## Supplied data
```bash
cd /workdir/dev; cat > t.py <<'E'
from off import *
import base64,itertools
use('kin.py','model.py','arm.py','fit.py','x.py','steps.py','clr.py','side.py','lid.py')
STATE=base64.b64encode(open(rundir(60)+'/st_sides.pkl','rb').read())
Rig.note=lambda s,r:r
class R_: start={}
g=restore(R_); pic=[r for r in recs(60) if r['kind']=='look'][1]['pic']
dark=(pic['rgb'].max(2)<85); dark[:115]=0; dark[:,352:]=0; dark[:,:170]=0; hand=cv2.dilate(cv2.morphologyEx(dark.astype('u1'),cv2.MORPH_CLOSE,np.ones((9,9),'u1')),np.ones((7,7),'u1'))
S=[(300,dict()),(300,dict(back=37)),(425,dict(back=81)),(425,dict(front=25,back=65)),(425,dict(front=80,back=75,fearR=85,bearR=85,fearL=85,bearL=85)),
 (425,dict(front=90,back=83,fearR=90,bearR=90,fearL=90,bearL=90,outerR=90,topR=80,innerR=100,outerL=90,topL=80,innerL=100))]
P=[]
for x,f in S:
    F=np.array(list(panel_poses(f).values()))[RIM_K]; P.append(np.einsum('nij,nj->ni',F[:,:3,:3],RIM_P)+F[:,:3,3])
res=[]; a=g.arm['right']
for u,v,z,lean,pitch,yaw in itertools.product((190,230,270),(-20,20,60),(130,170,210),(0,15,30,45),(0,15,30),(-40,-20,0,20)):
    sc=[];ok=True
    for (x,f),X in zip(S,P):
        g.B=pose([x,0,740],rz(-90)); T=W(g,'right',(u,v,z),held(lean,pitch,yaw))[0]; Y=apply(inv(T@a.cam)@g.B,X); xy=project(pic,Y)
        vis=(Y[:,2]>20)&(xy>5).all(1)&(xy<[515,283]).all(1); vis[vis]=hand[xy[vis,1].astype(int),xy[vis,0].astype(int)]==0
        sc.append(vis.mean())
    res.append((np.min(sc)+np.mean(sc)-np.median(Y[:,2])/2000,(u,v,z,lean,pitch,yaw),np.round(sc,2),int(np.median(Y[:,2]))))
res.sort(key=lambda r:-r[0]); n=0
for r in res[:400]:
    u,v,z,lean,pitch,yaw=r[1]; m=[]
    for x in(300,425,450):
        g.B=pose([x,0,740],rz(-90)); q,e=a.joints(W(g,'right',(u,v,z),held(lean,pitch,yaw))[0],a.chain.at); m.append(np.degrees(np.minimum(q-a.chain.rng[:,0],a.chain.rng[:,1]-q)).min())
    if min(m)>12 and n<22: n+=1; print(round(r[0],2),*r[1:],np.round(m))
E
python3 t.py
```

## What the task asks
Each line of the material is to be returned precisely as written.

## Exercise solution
```bash
cd /workdir/dev; cat > t.py <<'E'
from off import *
import base64,itertools
use('kin.py','model.py','arm.py','fit.py','x.py','steps.py','clr.py','side.py','lid.py')
STATE=base64.b64encode(open(rundir(60)+'/st_sides.pkl','rb').read())
Rig.note=lambda s,r:r
class R_: start={}
g=restore(R_); pic=[r for r in recs(60) if r['kind']=='look'][1]['pic']
dark=(pic['rgb'].max(2)<85); dark[:115]=0; dark[:,352:]=0; dark[:,:170]=0; hand=cv2.dilate(cv2.morphologyEx(dark.astype('u1'),cv2.MORPH_CLOSE,np.ones((9,9),'u1')),np.ones((7,7),'u1'))
S=[(300,dict()),(300,dict(back=37)),(425,dict(back=81)),(425,dict(front=25,back=65)),(425,dict(front=80,back=75,fearR=85,bearR=85,fearL=85,bearL=85)),
 (425,dict(front=90,back=83,fearR=90,bearR=90,fearL=90,bearL=90,outerR=90,topR=80,innerR=100,outerL=90,topL=80,innerL=100))]
P=[]
for x,f in S:
    F=np.array(list(panel_poses(f).values()))[RIM_K]; P.append(np.einsum('nij,nj->ni',F[:,:3,:3],RIM_P)+F[:,:3,3])
res=[]; a=g.arm['right']
for u,v,z,lean,pitch,yaw in itertools.product((190,230,270),(-20,20,60),(130,170,210),(0,15,30,45),(0,15,30),(-40,-20,0,20)):
    sc=[];ok=True
    for (x,f),X in zip(S,P):
        g.B=pose([x,0,740],rz(-90)); T=W(g,'right',(u,v,z),held(lean,pitch,yaw))[0]; Y=apply(inv(T@a.cam)@g.B,X); xy=project(pic,Y)
        vis=(Y[:,2]>20)&(xy>5).all(1)&(xy<[515,283]).all(1); vis[vis]=hand[xy[vis,1].astype(int),xy[vis,0].astype(int)]==0
        sc.append(vis.mean())
    res.append((np.min(sc)+np.mean(sc)-np.median(Y[:,2])/2000,(u,v,z,lean,pitch,yaw),np.round(sc,2),int(np.median(Y[:,2]))))
res.sort(key=lambda r:-r[0]); n=0
for r in res[:400]:
    u,v,z,lean,pitch,yaw=r[1]; m=[]
    for x in(300,425,450):
        g.B=pose([x,0,740],rz(-90)); q,e=a.joints(W(g,'right',(u,v,z),held(lean,pitch,yaw))[0],a.chain.at); m.append(np.degrees(np.minimum(q-a.chain.rng[:,0],a.chain.rng[:,1]-q)).min())
    if min(m)>12 and n<22: n+=1; print(round(r[0],2),*r[1:],np.round(m))
E
python3 t.py
```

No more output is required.